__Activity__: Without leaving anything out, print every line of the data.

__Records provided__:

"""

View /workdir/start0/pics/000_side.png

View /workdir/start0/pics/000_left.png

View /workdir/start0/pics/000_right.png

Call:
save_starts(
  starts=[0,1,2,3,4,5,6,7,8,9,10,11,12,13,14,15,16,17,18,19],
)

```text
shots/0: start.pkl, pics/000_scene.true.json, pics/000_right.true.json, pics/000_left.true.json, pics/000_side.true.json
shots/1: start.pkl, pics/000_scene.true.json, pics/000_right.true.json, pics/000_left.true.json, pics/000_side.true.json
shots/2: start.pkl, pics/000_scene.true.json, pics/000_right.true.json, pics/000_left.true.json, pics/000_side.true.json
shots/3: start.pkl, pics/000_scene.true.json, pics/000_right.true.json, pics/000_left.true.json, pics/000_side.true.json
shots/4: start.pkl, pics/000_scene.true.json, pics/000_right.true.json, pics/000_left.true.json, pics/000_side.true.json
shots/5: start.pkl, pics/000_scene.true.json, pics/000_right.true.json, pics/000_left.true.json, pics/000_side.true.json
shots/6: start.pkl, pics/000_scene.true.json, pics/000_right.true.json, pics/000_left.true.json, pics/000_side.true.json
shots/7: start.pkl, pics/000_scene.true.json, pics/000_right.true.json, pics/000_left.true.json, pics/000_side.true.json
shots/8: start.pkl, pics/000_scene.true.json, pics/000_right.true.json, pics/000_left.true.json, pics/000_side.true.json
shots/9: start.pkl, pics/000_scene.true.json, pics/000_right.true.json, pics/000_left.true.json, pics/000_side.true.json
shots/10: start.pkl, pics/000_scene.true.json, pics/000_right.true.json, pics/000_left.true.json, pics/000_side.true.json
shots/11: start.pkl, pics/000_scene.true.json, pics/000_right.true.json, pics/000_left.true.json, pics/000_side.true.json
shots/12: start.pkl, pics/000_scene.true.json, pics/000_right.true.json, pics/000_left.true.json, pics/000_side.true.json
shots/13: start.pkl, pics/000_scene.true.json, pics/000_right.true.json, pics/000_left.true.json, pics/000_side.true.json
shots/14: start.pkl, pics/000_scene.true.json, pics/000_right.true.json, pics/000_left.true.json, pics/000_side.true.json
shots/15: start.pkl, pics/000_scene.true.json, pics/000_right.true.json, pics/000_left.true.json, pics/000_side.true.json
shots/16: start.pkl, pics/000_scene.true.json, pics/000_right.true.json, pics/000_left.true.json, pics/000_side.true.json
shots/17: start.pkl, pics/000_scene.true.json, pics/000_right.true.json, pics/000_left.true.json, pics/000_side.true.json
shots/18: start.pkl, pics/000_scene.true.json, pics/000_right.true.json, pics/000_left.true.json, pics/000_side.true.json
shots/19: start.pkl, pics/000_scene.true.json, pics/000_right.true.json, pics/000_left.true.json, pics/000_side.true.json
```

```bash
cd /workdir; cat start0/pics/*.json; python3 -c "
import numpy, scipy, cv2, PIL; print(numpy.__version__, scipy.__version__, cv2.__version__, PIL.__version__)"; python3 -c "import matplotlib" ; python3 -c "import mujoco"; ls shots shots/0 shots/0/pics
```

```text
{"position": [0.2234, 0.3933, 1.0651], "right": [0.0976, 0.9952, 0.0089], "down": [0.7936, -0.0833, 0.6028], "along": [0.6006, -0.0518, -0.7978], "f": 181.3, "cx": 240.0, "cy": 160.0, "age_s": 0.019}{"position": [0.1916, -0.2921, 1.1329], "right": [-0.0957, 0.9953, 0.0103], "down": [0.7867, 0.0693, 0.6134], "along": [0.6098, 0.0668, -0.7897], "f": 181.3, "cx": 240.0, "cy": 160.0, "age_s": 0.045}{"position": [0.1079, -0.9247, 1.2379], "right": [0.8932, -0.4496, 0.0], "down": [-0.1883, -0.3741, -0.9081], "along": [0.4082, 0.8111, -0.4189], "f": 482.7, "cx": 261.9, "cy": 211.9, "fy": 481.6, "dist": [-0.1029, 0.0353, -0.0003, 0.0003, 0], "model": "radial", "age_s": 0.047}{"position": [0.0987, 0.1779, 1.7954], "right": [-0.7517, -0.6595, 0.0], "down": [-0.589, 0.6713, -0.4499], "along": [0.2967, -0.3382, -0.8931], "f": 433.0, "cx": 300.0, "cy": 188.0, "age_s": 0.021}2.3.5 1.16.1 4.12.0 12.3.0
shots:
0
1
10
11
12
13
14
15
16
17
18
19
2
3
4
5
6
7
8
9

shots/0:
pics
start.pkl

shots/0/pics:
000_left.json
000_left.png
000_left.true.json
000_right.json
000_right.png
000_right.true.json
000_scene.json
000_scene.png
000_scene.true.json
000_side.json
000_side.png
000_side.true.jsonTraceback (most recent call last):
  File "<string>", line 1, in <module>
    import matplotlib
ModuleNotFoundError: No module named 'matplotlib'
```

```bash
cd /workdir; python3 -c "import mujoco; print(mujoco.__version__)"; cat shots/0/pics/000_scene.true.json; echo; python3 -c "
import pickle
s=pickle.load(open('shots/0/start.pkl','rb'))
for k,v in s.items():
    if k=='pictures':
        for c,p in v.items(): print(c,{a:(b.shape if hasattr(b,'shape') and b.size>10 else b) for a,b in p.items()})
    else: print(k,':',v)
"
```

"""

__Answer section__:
View /workdir/start0/pics/000_side.png

View /workdir/start0/pics/000_left.png

View /workdir/start0/pics/000_right.png

Call:
save_starts(
  starts=[0,1,2,3,4,5,6,7,8,9,10,11,12,13,14,15,16,17,18,19],
)

```text
shots/0: start.pkl, pics/000_scene.true.json, pics/000_right.true.json, pics/000_left.true.json, pics/000_side.true.json
shots/1: start.pkl, pics/000_scene.true.json, pics/000_right.true.json, pics/000_left.true.json, pics/000_side.true.json
shots/2: start.pkl, pics/000_scene.true.json, pics/000_right.true.json, pics/000_left.true.json, pics/000_side.true.json
shots/3: start.pkl, pics/000_scene.true.json, pics/000_right.true.json, pics/000_left.true.json, pics/000_side.true.json
shots/4: start.pkl, pics/000_scene.true.json, pics/000_right.true.json, pics/000_left.true.json, pics/000_side.true.json
shots/5: start.pkl, pics/000_scene.true.json, pics/000_right.true.json, pics/000_left.true.json, pics/000_side.true.json
shots/6: start.pkl, pics/000_scene.true.json, pics/000_right.true.json, pics/000_left.true.json, pics/000_side.true.json
shots/7: start.pkl, pics/000_scene.true.json, pics/000_right.true.json, pics/000_left.true.json, pics/000_side.true.json
shots/8: start.pkl, pics/000_scene.true.json, pics/000_right.true.json, pics/000_left.true.json, pics/000_side.true.json
shots/9: start.pkl, pics/000_scene.true.json, pics/000_right.true.json, pics/000_left.true.json, pics/000_side.true.json
shots/10: start.pkl, pics/000_scene.true.json, pics/000_right.true.json, pics/000_left.true.json, pics/000_side.true.json
shots/11: start.pkl, pics/000_scene.true.json, pics/000_right.true.json, pics/000_left.true.json, pics/000_side.true.json
shots/12: start.pkl, pics/000_scene.true.json, pics/000_right.true.json, pics/000_left.true.json, pics/000_side.true.json
shots/13: start.pkl, pics/000_scene.true.json, pics/000_right.true.json, pics/000_left.true.json, pics/000_side.true.json
shots/14: start.pkl, pics/000_scene.true.json, pics/000_right.true.json, pics/000_left.true.json, pics/000_side.true.json
shots/15: start.pkl, pics/000_scene.true.json, pics/000_right.true.json, pics/000_left.true.json, pics/000_side.true.json
shots/16: start.pkl, pics/000_scene.true.json, pics/000_right.true.json, pics/000_left.true.json, pics/000_side.true.json
shots/17: start.pkl, pics/000_scene.true.json, pics/000_right.true.json, pics/000_left.true.json, pics/000_side.true.json
shots/18: start.pkl, pics/000_scene.true.json, pics/000_right.true.json, pics/000_left.true.json, pics/000_side.true.json
shots/19: start.pkl, pics/000_scene.true.json, pics/000_right.true.json, pics/000_left.true.json, pics/000_side.true.json
```

```bash
cd /workdir; cat start0/pics/*.json; python3 -c "
import numpy, scipy, cv2, PIL; print(numpy.__version__, scipy.__version__, cv2.__version__, PIL.__version__)"; python3 -c "import matplotlib" ; python3 -c "import mujoco"; ls shots shots/0 shots/0/pics
```

```text
{"position": [0.2234, 0.3933, 1.0651], "right": [0.0976, 0.9952, 0.0089], "down": [0.7936, -0.0833, 0.6028], "along": [0.6006, -0.0518, -0.7978], "f": 181.3, "cx": 240.0, "cy": 160.0, "age_s": 0.019}{"position": [0.1916, -0.2921, 1.1329], "right": [-0.0957, 0.9953, 0.0103], "down": [0.7867, 0.0693, 0.6134], "along": [0.6098, 0.0668, -0.7897], "f": 181.3, "cx": 240.0, "cy": 160.0, "age_s": 0.045}{"position": [0.1079, -0.9247, 1.2379], "right": [0.8932, -0.4496, 0.0], "down": [-0.1883, -0.3741, -0.9081], "along": [0.4082, 0.8111, -0.4189], "f": 482.7, "cx": 261.9, "cy": 211.9, "fy": 481.6, "dist": [-0.1029, 0.0353, -0.0003, 0.0003, 0], "model": "radial", "age_s": 0.047}{"position": [0.0987, 0.1779, 1.7954], "right": [-0.7517, -0.6595, 0.0], "down": [-0.589, 0.6713, -0.4499], "along": [0.2967, -0.3382, -0.8931], "f": 433.0, "cx": 300.0, "cy": 188.0, "age_s": 0.021}2.3.5 1.16.1 4.12.0 12.3.0
shots:
0
1
10
11
12
13
14
15
16
17
18
19
2
3
4
5
6
7
8
9

shots/0:
pics
start.pkl

shots/0/pics:
000_left.json
000_left.png
000_left.true.json
000_right.json
000_right.png
000_right.true.json
000_scene.json
000_scene.png
000_scene.true.json
000_side.json
000_side.png
000_side.true.jsonTraceback (most recent call last):
  File "<string>", line 1, in <module>
    import matplotlib
ModuleNotFoundError: No module named 'matplotlib'
```

```bash
cd /workdir; python3 -c "import mujoco; print(mujoco.__version__)"; cat shots/0/pics/000_scene.true.json; echo; python3 -c "
import pickle
s=pickle.load(open('shots/0/start.pkl','rb'))
for k,v in s.items():
    if k=='pictures':
        for c,p in v.items(): print(c,{a:(b.shape if hasattr(b,'shape') and b.size>10 else b) for a,b in p.items()})
    else: print(k,':',v)
"
```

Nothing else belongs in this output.